More than any other area of late-twentieth-century thinking, gender theory and its avatars have been to a large extent a Franco-American invention.  In this book, a leading Franco-American scholar traces differences and intersections in the development of gender and queer theories on both sides of the Atlantic.  Looking at these theories through lenses that are both "American" and "French," thus simultaneously retrospective and anticipatory, she tries to account for their alleged exhaustion and currency on the two sides of the Atlantic.

The book is divided into four parts.  In the first, the author examines two specifically "American" features of gender theories since their earliest formulations:  on the one hand, an emphasis on the theatricality of gender; on the other, the early adoption of a "queer" perspective on gender issues.  In the second part, the author reflects on a shift in the rhetoric concerning sexual minorities and politics that is prevalent today.  Noting a shift from efforts by oppressed or marginalized segments of the population to make themselves "heard" to an emphasis on rendering themselves "visible," she demonstrates the formative role of the American civil rights movement in this new drive to visibility.  The third part deals with the travels back and forth across the Atlantic of "sexual difference" ever since its elevation to the status of quasi-concept by psychoanalysis. Tracing the "queering" of sexual difference, the author reflects on both the modalities and the effects of this development.  The last section addresses the vexing relationship between Western feminism and capitalism.
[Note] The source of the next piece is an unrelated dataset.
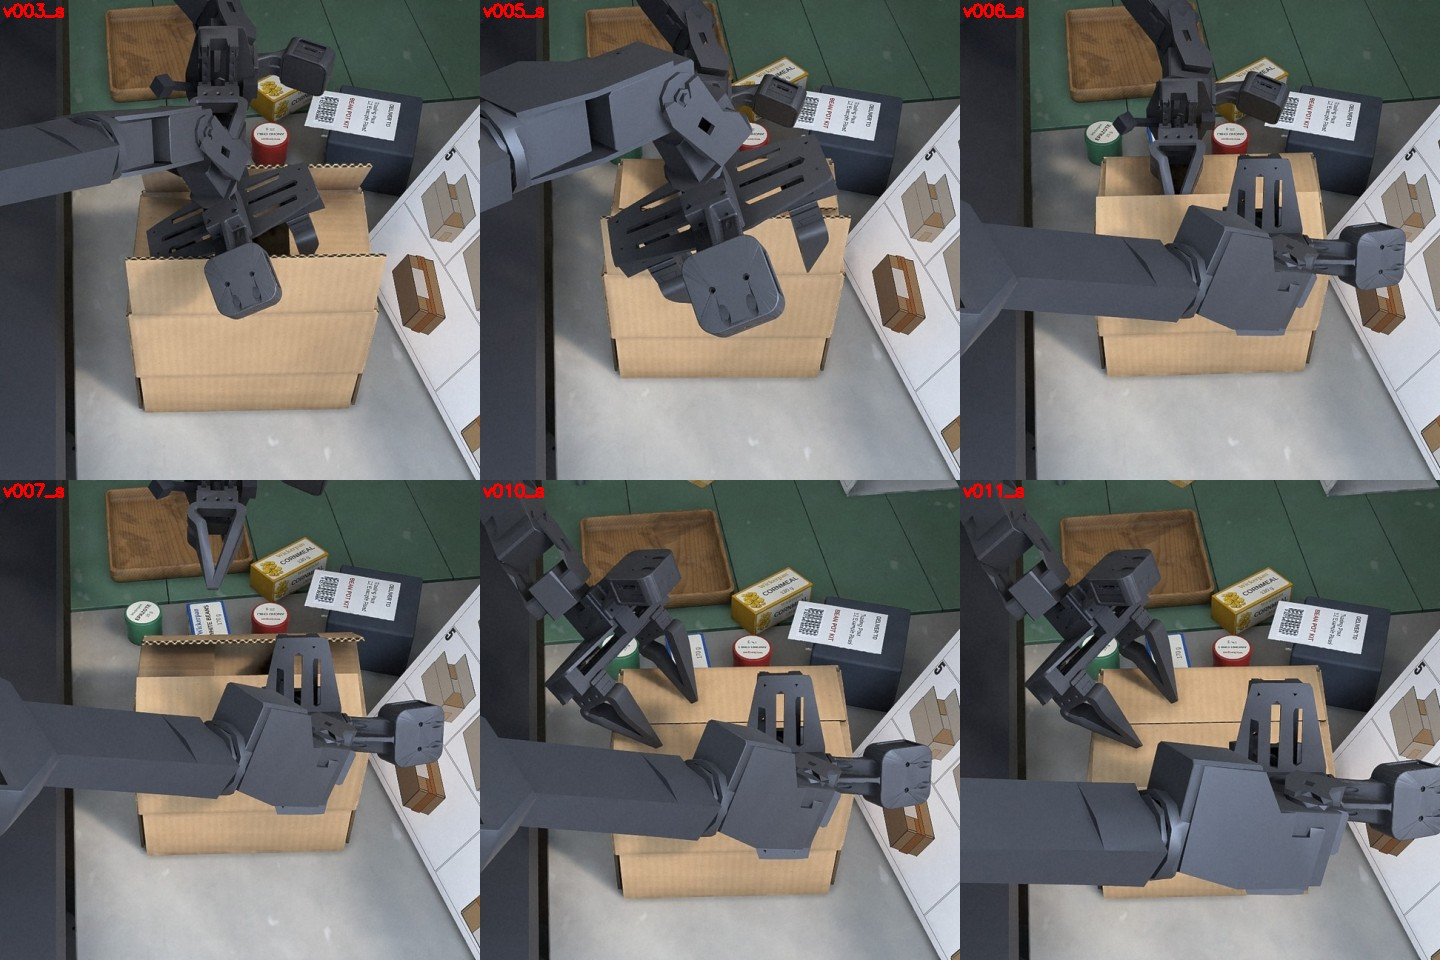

Without trying either to commend or to decry this relationship, the author shows its long-lasting political and cultural effects on current feminist and post-feminist struggles and discourses.  To that end, she focuses on one of the intense debates within feminist and post-feminist circles, the controversy over prostitution.

Practicing Pragmatist Aesthetics:  Critical Perspectives on the Arts, editied by Malecki Wojciech (Amsterdam, New York:  Rodopi, 2014), 224 pp.

ISBN 9789042038363

This is the first English collection of works devoted exclusively to pragmatist aesthetics.  Its main aim is to employ the resources of this tradition in studying artistic phenomena such as film, sculpture, bio-art, poetry, the novel, cuisine, and various body arts.  It also attempts to provide a broader background for such studies by sketching the history of pragmatist reflection on the aesthetic and by discussing the aesthetic conceptions of C.S. Pierce, William James, John Dewey, Joseph Margolis, Richard Shusterman (somaesthetics in particular), and others. 

The Analysis of Beauty (London, U.K.: Strange Attraction, 2003), 50 pp.

Featuring a critical essay by Richard Humphreys, The Analysis of Beauty is an illustrated paperback that documents the activities of the installation art and electronic music project called, "Disinformation."  The book focuses on the evolution of Disinformation's content and strategies, including numerous concerts, gallery installations, and solo exhibitions.

Falk Heinrich, Performing Beauty in Participatory Art and Culture (Routledge, 2014), 220 pp.
ISBN 9780415745291

This book investigates the notion of beauty in participatory art, an interdisciplinary form that necessitates the audience’s agential participation and that is often seen in interactive art and technology-driven media installations.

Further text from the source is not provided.